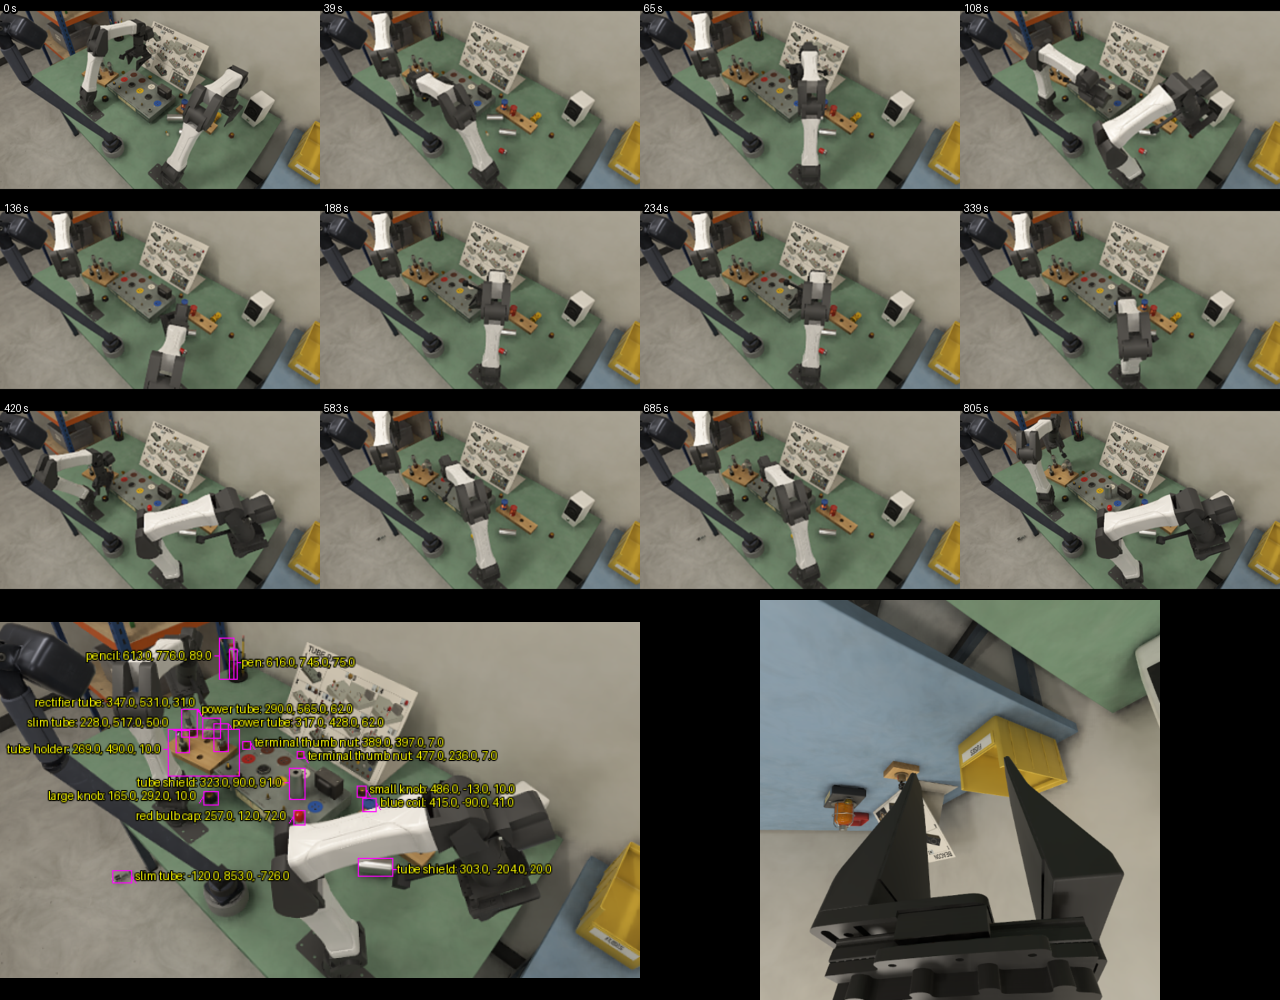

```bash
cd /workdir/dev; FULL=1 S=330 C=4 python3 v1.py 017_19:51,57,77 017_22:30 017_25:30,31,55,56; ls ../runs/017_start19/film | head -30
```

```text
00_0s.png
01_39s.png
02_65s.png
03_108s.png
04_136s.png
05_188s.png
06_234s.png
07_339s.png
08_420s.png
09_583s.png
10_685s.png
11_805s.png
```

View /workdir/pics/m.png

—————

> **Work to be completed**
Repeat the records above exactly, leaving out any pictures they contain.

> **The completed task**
```bash
cd /workdir/dev; FULL=1 S=330 C=4 python3 v1.py 017_19:51,57,77 017_22:30 017_25:30,31,55,56; ls ../runs/017_start19/film | head -30
```

```text
00_0s.png
01_39s.png
02_65s.png
03_108s.png
04_136s.png
05_188s.png
06_234s.png
07_339s.png
08_420s.png
09_583s.png
10_685s.png
11_805s.png
```

View /workdir/pics/m.png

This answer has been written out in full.